The media has been reporting surging percentages of foreclosures in 2007 compared to 2006 and 2005, of course the percentages are much higher as in 2005 and 2006 the foreclosure rates were minimal. With the tremendous value increases starting post-9/11 any homeowners who had difficulty with their mortgages had plenty of equity and were able to sell their home, pay off their mortgages and collect some profit. With the flattening of the local market those who purchased in late 2005 through this year have seen minimal equity growth and when faced with difficulty making their payments may not have the ability to sell and clear the mortgages. If one looks at the actual number of mortgage defaults and foreclosures however as a percentage of the total housing market and housing stock it is a very small percentage and well within or below historical norms for foreclosures.
Looking forward those families considering purchasing a new home in the future, be it next month or next year, need to start working with a trusted mortgage advisor today to ensure they have the proper foundation for qualifying and will be able to close a mortgage to purchase their home. Pay attention to your credit and start saving as much money as you can--you will probably need it.
If I can be of assistance and start you on the path to homeownership please contact me.
Tuesday July 31, 2007
With the over-reaction to the problems several sub-prime lenders have been having since Wall Street pulled investment money from their pipelines we have seen a chain reaction through the industry with tightening qualifying guidelines for most mortgage products.
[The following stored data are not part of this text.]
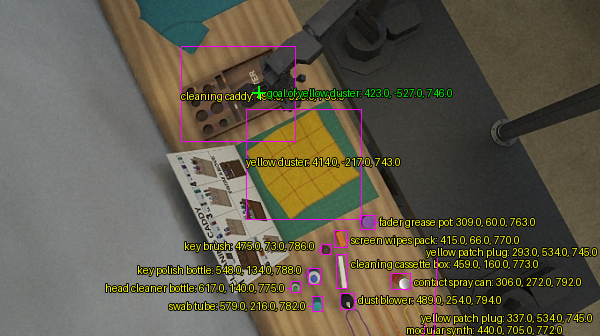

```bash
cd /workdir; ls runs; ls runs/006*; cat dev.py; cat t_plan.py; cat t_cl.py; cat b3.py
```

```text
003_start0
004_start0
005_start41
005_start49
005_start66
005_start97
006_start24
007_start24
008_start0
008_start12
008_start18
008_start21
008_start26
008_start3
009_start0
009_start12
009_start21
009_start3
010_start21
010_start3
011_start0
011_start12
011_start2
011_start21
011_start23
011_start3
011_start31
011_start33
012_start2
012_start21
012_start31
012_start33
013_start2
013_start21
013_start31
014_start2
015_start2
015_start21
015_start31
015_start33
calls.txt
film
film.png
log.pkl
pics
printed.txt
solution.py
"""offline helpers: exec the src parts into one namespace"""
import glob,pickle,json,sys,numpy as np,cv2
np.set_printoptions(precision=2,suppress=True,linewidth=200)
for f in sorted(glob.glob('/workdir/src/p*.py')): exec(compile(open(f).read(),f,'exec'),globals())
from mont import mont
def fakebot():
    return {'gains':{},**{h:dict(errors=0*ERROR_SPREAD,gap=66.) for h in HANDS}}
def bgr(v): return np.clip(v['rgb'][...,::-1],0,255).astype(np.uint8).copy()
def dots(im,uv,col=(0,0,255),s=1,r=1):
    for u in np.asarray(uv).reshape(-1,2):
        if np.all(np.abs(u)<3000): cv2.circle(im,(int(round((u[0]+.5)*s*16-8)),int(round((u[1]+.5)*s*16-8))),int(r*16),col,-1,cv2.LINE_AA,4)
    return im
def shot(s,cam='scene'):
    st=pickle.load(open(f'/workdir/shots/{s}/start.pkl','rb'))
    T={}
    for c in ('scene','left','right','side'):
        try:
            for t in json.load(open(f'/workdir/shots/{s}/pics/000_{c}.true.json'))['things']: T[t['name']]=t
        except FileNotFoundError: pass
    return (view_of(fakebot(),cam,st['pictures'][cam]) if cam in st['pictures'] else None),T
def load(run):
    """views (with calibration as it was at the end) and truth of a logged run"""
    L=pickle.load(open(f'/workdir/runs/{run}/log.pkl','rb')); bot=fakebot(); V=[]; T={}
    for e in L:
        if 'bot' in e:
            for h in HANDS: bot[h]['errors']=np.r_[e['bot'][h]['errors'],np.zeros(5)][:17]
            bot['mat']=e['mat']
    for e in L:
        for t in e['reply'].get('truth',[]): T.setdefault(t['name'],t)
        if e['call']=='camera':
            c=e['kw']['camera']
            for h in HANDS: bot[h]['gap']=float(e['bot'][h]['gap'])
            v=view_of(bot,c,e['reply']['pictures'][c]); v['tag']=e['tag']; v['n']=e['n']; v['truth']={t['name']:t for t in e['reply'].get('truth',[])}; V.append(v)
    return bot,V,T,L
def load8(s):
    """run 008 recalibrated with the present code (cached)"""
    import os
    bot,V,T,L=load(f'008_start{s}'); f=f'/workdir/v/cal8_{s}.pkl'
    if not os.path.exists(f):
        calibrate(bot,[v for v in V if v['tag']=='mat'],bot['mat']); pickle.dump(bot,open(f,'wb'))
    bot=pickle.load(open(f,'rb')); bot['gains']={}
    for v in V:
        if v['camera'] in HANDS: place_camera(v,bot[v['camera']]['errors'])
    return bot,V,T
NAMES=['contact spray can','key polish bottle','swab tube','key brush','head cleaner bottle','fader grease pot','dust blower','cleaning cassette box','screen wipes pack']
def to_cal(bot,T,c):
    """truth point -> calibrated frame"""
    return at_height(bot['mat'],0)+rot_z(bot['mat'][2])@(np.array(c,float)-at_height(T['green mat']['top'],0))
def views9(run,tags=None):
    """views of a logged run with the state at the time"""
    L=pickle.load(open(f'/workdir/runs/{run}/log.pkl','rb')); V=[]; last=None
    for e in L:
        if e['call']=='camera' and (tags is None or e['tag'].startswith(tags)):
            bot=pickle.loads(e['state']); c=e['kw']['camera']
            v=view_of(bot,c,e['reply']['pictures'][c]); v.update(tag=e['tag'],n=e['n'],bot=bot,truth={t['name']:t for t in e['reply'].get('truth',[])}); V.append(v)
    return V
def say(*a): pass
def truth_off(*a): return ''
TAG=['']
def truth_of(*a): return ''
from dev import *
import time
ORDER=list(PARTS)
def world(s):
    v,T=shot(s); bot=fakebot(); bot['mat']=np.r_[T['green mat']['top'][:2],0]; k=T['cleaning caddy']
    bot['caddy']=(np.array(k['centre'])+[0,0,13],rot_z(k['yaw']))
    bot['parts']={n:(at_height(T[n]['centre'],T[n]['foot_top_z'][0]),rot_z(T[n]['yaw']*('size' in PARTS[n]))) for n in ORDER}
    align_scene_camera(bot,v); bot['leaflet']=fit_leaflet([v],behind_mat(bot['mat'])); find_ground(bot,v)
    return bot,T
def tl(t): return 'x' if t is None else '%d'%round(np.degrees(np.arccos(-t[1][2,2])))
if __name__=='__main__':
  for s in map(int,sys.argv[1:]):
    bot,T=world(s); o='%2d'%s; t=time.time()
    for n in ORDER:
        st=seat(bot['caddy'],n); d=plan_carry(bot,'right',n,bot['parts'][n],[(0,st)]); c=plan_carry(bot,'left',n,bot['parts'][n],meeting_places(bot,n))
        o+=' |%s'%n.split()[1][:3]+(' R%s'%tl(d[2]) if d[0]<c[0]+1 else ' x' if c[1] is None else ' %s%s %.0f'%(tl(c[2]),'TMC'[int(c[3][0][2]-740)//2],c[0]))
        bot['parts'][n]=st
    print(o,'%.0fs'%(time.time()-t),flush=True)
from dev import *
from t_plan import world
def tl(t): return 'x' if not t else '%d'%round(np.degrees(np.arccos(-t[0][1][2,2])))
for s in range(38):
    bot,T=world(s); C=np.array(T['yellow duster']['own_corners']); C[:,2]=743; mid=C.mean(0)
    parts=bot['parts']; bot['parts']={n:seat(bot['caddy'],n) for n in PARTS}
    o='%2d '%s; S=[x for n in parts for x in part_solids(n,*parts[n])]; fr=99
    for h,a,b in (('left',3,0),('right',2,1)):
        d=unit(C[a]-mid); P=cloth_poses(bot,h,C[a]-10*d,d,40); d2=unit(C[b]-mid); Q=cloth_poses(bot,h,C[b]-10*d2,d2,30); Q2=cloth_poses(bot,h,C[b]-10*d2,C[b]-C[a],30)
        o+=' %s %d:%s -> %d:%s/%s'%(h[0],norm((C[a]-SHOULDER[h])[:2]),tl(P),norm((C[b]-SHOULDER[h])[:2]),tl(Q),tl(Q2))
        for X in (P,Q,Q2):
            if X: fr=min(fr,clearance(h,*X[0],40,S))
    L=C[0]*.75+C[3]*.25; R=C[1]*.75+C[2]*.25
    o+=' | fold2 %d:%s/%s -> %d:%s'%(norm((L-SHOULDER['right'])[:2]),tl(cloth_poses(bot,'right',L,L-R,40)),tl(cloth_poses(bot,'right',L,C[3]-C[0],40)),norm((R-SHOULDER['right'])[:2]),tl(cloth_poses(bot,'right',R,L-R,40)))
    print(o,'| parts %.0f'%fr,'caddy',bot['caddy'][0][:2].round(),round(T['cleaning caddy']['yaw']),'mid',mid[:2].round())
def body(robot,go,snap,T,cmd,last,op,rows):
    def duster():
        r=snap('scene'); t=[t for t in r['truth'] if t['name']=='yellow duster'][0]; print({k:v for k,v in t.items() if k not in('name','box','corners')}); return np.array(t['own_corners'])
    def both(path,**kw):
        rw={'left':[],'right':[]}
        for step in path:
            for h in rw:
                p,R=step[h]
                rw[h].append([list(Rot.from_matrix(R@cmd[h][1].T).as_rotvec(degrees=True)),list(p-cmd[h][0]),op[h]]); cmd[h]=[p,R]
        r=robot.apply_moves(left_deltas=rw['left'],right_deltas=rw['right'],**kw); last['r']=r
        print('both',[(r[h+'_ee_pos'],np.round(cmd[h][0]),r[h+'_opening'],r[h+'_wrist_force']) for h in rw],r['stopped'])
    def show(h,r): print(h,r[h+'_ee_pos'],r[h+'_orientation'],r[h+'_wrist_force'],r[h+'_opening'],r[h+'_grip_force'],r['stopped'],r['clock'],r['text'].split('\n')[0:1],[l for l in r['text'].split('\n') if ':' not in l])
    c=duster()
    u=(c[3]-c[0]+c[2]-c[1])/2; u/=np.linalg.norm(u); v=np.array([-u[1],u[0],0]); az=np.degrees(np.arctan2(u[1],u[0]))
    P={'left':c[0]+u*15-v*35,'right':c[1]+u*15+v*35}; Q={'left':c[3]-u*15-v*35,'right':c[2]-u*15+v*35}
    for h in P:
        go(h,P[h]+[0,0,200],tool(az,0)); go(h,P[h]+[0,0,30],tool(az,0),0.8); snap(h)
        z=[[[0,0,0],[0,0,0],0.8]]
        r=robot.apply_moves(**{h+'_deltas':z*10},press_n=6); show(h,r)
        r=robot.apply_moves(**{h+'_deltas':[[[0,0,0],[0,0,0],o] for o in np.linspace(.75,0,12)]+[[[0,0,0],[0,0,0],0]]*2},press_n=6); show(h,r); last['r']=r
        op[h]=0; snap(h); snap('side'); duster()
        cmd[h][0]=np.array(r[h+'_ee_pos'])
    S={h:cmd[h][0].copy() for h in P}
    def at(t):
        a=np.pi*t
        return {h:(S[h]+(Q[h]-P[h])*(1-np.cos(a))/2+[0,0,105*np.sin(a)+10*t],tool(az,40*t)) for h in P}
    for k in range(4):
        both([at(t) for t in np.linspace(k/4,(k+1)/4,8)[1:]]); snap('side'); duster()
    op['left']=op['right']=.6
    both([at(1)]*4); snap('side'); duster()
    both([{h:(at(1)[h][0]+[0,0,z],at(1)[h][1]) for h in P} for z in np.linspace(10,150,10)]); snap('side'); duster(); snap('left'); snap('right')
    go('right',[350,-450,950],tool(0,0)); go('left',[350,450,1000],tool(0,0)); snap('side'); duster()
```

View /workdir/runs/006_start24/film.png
Most impacted have been mortgage products allowing buyers to purchase homes with little (less than 5%) to no down payment. Many buyers who purchased homes last summer with no down payment would not get through the underwriting guidelines today.
For starters the industry has just about pulled the plug for "A Paper" 100% financing using stated income rather than fulling documenting borrower's income. While we have lenders willing to fund the primary mortgage for such a transaction, the difficulty has been in finding a second trust deed, or piggy-back, to get us to 100% financing.
Regarding income, most program guidelines require a lower debt-to-income ratio (total PITI housing payment plus your monthly credit obligations divided by your gross monthly income) than they did last summer. A lower debt ratio allows for smaller monthly housing payment which translates to lower mortgage amount(s).
While it seems paradoxical, reserve requirements are higher for no down payment transactions. When determining reserves it is important to have every dollar you have in all your asset accounts listed: checking, savings, investment and retirement accounts. Note as well that unless you have found a seller that is willing to pay your closing costs that you will need funds for loan fees, appraisal, escrow, title and insurance for starters.
Finally if you have a low or poor FICO score you have severely limited any options for 100% financing--particularly the total dollar amount you may borrow. Traditionally FHA and some Fannie Mae products will fund low down mortgages with FICO scores less than "good", but their maximum loan amounts are a limiting factor in Southern California and many other markets.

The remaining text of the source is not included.